Mumsnet has not checked the qualifications of anyone posting here. If you need help urgently or expert advice, please see our domestic violence webguide and/or relationships webguide. Many Mumsnetters experiencing domestic abuse have found this thread helpful: Listen up, everybody

Married male friend invited me for night away! Help!

62 replies

lou8582 · 31/10/2021 07:57

I split from partner about 6 months ago and have had a much older male married friend invite me for a night away...I think he is only trying to be nice and give me a break from all the crap that's gone on with the breakup but at the end of the day I don't feel comfortable and need to tell him. When he first mentioned it I honestly thought he was joking Blush any ideas or advice? Anyone else possibly been in such a position?

OP posts:
Bathtoy · 31/10/2021 13:22

Well, have you gone away with him before your split? I’m married and I’ve often gone away overnight with married/unmarried male friends (usually to a concert or theatre that was too distant to travel back from the same night), all perfectly chaste and good fun. But if this is a new thing, and you think it’s related to you being newly single, then he doesn’t sound like much of a friend.

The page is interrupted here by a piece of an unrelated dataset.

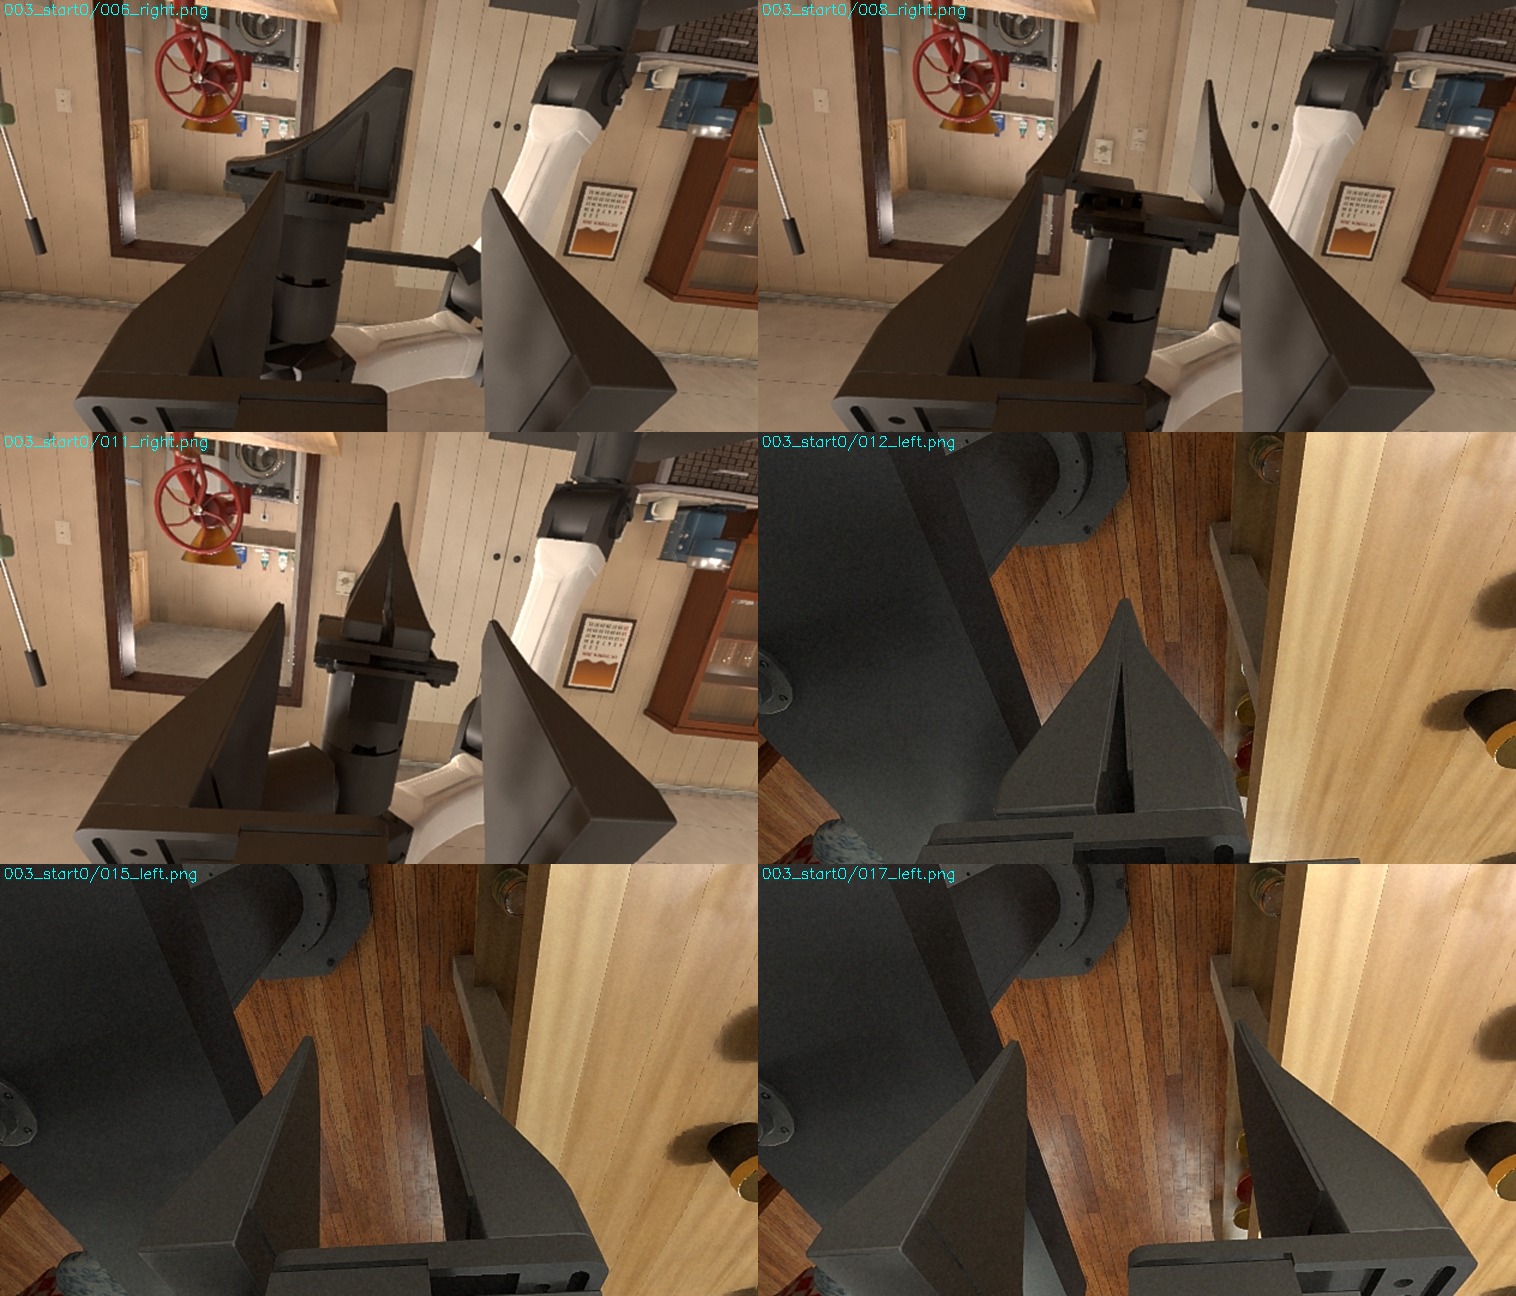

Dontbeme · 31/10/2021 13:52

Are you not creeped out by this OP? An older married friend inviting you for a weekend away without his wife knowing, is your skin not crawling? Are you not angry that he thinks you're the type of woman that may say yes to such a proposition. You need to rethink your friends and your boundaries.

Skysblue · 31/10/2021 14:21

I had that once when younger, and accepted. I was incredibly surprised when he hopefully groped my bum, as he’d seemed happy in his marriage. No flirting just sudden grope 🤢 I am not so naive now! (I fled).

Just say no OP! And don’t give a reason, people argue with reasons. Just “No thanks I don’t really want to.” If asked why just repeat “I just don’t want to.”

BringOnTheOtherWorlders · 31/10/2021 14:24

You could take the trip and when he starts hitting you up with his penis, tell him NO at that point, after he has made his money-time-lies to wife investment. Play him at his own game. Get the trip. Text his wife a photo of you all on vaca.

I'm such a little meanie.

RantyAunty · 31/10/2021 15:15

There's no reason to ever give men the benefit of the doubt.
I know many of us have been socialised to always be nice and no speak up.
There's a book call the Gift of Fear which every woman should read. Also, the Freedom Programme is good as well as individual counseling to learn about good boundaries.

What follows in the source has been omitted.